Analisis Unik dan Simplifikasi:

Kebijakan Jepang dalam mengaktifkan kembali PLTN Kashiwazaki-Kariwa mencerminkan dilema antara kebutuhan energi dan kekhawatiran keselamatan. Di satu sisi, Jepang perlu mengurangi ketergantungan pada impor bahan bakar fosil yang mahal dan tidak ramah lingkungan. Di sisi lain, trauma akibat bencana Fukushima masih membayangi masyarakat, terutama warga setempat yang langsung terdampak.

Studi Kasus:

Kasus PLTN Kashiwazaki-Kariwa menunjukkan pentingnya keterlibatan masyarakat dalam keputusan energi.

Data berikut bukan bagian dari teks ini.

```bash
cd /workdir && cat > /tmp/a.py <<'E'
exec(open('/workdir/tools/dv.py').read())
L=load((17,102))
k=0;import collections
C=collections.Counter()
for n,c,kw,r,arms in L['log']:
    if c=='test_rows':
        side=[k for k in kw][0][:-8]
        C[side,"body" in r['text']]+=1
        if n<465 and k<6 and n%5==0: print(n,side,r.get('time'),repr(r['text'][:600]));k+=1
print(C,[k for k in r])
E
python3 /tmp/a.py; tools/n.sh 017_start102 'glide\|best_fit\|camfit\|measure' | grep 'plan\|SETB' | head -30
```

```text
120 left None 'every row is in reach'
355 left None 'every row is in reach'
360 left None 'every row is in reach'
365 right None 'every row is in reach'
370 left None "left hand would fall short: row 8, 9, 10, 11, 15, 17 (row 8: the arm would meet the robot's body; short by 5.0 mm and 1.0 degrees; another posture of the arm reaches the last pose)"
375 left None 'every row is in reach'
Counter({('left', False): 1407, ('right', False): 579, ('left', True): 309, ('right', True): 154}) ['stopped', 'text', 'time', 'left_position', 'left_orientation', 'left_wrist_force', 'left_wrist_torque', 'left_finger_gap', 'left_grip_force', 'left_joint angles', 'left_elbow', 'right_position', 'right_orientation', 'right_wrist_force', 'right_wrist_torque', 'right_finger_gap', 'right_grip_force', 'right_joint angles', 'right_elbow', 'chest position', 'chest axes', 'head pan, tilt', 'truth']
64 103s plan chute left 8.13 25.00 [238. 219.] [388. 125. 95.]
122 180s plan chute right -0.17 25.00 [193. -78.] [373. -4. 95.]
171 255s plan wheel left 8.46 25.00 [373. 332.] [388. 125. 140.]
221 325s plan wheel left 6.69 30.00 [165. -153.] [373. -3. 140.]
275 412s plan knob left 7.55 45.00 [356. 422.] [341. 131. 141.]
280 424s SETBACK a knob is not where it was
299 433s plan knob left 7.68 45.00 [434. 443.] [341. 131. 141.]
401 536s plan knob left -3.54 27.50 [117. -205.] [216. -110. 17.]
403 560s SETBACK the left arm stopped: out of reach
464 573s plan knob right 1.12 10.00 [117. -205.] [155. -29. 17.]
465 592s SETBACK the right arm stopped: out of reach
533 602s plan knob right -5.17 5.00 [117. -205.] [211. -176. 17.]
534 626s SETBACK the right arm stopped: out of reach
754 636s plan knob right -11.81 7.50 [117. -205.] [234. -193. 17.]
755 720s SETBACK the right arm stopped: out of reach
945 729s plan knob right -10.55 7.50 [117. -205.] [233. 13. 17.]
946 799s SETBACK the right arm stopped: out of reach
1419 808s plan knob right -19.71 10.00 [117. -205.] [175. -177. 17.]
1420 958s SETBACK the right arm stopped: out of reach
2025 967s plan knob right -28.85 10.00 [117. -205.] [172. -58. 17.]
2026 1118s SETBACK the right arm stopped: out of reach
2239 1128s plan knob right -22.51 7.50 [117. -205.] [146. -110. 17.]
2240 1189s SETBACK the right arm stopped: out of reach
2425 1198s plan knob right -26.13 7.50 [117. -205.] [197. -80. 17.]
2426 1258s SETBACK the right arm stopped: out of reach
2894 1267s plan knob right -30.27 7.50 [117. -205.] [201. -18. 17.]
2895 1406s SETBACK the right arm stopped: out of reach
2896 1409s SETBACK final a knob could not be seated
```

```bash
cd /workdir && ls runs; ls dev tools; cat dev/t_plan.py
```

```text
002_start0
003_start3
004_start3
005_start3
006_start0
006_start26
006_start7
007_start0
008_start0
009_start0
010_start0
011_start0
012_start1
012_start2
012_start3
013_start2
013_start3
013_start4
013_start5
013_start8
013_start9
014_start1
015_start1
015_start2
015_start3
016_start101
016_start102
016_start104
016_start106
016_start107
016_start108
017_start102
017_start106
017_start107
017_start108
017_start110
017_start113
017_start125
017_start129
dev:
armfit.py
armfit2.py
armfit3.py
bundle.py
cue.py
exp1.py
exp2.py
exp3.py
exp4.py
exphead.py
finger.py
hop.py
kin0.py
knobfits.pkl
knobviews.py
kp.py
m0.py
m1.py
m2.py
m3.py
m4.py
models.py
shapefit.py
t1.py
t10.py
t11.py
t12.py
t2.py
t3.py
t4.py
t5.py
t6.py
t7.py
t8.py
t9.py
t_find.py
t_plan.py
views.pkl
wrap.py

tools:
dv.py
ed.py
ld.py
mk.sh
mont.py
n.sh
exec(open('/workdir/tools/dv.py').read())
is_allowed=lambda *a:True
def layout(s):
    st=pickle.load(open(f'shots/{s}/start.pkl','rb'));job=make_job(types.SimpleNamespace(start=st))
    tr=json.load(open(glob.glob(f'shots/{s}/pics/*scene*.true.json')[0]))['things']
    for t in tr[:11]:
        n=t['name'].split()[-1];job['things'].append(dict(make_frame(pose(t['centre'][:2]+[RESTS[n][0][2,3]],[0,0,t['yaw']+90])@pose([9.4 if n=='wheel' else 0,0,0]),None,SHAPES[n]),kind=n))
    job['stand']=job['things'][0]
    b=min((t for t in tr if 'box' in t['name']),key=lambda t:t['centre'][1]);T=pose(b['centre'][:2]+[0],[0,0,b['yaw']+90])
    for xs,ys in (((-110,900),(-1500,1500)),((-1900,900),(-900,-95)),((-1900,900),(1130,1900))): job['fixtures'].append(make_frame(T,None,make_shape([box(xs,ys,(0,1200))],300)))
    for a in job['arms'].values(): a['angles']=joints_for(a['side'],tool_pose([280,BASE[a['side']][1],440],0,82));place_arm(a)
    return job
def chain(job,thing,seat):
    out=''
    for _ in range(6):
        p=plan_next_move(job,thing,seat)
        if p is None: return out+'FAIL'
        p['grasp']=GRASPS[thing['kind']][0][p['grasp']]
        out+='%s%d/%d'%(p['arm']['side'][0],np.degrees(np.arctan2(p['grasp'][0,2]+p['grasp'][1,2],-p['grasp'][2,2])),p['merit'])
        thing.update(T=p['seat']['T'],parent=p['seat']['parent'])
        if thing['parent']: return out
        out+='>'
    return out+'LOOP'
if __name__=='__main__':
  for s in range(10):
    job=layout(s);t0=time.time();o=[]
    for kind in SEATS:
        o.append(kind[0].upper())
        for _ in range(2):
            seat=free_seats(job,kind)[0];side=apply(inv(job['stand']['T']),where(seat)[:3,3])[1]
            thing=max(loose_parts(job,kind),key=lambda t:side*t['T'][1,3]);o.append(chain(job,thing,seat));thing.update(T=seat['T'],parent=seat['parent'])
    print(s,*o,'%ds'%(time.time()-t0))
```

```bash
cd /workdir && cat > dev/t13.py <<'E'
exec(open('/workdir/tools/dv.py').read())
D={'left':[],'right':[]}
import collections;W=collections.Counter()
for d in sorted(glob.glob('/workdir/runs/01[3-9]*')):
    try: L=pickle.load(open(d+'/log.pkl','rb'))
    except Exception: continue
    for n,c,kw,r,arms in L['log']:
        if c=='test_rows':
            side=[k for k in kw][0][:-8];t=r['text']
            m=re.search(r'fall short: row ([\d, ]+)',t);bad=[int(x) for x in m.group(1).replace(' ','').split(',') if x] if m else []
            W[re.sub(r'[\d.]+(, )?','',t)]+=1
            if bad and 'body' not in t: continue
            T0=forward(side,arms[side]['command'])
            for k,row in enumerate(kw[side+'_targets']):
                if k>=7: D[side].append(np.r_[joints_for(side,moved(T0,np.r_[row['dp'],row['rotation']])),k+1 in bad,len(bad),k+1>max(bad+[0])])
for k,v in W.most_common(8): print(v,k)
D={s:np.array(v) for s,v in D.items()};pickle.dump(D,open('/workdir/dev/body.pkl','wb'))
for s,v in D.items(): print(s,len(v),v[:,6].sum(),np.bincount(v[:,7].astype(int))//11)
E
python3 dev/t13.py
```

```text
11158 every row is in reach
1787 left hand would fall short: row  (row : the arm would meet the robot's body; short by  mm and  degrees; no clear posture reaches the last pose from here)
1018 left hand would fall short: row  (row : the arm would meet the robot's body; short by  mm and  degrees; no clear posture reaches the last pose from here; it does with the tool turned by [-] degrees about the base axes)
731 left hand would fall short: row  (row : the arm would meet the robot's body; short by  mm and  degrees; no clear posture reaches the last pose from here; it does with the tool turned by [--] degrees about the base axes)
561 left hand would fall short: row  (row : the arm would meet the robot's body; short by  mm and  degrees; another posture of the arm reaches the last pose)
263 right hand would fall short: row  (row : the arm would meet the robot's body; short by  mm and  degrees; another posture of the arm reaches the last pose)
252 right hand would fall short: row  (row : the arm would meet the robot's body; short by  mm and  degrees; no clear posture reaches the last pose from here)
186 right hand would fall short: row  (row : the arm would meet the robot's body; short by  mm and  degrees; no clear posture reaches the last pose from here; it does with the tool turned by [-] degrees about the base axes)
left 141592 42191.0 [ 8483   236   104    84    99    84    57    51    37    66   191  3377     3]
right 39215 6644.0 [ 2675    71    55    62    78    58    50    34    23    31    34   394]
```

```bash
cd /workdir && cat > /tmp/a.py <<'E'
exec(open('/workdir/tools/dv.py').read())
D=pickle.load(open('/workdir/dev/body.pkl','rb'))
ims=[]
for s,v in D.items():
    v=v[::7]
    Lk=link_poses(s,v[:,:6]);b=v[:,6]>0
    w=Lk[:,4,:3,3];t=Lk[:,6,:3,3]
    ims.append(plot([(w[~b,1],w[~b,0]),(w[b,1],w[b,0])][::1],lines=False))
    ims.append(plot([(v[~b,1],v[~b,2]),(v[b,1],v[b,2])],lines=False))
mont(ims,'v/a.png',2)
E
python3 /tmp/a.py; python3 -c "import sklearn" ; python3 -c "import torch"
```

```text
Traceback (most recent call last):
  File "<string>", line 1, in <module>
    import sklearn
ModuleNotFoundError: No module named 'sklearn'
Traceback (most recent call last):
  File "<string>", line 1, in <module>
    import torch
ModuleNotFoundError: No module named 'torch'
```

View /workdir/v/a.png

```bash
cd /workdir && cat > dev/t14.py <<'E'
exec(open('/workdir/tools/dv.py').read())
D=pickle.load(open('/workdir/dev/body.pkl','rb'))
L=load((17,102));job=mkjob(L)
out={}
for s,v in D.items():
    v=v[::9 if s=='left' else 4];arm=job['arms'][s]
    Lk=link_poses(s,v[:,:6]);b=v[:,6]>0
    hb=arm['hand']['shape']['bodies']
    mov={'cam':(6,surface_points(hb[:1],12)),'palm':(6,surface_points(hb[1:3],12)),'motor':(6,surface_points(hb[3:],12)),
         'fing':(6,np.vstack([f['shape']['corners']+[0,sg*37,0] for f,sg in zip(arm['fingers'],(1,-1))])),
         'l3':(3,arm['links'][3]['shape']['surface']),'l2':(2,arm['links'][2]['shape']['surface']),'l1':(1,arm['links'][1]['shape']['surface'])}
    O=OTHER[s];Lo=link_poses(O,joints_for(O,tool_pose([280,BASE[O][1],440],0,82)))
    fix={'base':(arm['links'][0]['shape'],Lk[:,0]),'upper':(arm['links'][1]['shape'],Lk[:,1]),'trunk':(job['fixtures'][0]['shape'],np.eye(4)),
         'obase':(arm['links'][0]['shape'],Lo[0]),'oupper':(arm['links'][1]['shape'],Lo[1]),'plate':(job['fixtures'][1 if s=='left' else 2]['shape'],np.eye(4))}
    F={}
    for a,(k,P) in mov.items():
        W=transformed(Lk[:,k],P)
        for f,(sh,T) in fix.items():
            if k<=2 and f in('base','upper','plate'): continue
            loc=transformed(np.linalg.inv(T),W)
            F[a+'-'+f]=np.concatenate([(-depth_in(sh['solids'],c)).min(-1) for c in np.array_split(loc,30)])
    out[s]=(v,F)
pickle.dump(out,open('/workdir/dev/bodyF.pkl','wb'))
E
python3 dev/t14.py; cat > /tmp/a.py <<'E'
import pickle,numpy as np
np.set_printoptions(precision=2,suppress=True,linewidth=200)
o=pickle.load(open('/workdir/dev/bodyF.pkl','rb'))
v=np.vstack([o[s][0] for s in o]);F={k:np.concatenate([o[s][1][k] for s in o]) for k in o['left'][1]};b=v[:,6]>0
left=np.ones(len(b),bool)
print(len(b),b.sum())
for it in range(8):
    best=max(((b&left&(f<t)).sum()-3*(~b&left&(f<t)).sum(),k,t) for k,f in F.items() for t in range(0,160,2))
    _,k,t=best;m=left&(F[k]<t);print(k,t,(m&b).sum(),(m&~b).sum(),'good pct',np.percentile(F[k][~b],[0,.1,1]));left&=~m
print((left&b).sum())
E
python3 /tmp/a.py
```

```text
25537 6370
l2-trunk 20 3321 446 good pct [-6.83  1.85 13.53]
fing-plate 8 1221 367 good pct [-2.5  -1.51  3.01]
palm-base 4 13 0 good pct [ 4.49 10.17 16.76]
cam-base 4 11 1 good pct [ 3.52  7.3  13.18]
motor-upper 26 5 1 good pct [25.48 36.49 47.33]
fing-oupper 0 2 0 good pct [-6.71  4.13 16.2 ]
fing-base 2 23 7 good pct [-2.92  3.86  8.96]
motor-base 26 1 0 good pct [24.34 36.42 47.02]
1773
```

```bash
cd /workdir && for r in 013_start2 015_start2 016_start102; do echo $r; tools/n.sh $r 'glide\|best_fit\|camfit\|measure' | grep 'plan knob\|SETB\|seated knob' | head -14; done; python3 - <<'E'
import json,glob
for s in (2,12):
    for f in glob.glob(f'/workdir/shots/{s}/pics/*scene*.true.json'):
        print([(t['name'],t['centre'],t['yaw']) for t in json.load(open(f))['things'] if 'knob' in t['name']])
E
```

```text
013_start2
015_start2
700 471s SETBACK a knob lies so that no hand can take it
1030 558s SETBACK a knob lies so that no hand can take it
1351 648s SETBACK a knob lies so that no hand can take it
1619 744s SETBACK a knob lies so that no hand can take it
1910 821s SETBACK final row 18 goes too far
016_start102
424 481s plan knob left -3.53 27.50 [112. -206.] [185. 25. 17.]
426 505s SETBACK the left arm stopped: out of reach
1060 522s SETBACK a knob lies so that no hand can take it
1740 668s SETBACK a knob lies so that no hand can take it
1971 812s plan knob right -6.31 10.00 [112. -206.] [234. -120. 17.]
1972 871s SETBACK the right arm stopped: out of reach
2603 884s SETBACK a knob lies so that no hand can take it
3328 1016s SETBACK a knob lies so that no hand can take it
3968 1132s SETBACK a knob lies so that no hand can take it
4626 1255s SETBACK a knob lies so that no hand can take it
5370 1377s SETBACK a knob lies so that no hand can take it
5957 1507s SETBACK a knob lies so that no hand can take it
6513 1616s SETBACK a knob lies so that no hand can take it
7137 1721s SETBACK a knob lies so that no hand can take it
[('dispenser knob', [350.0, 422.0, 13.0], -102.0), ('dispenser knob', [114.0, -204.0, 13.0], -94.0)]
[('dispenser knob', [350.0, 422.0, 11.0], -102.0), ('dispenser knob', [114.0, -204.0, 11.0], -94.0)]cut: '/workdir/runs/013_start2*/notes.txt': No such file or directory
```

Dukungan publik menjadi kunci utama dalam keberhasilan pengoperasian kembali reaktor. Upaya TEPCO untuk memenangkan hati warga melalui program investasi 100 miliar yen perlu diimbangi dengan transparansi dan komunikasi yang efektif mengenai langkah-langkah keselamatan yang diambil.

Infografis:

  • Jumlah Reaktor Nuklir di Jepang: 33 reaktor masih layak operasi
  • Reaktor yang Telah Diaktifkan Kembali: 14 reaktor
  • Target Energi Nuklir 2040: 20% dari total pembangkitan listrik
  • Kontribusi PLTN Kashiwazaki-Kariwa: Tambah pasokan listrik Tokyo sekitar 2%

Jepang berada di persimpangan penting dalam sejarah energinya. Keputusan untuk mengaktifkan kembali PLTN Kashiwazaki-Kariwa bukan hanya soal kebutuhan listrik, tetapi juga tentang bagaimana negara ini belajar dari masa lalu dan membangun masa depan yang lebih berkelanjutan. Dengan komitmen kuat terhadap keselamatan dan keterlibatan masyarakat, Jepang bisa menjadi contoh bagi negara lain dalam mengelola transisi energi yang kompleks ini.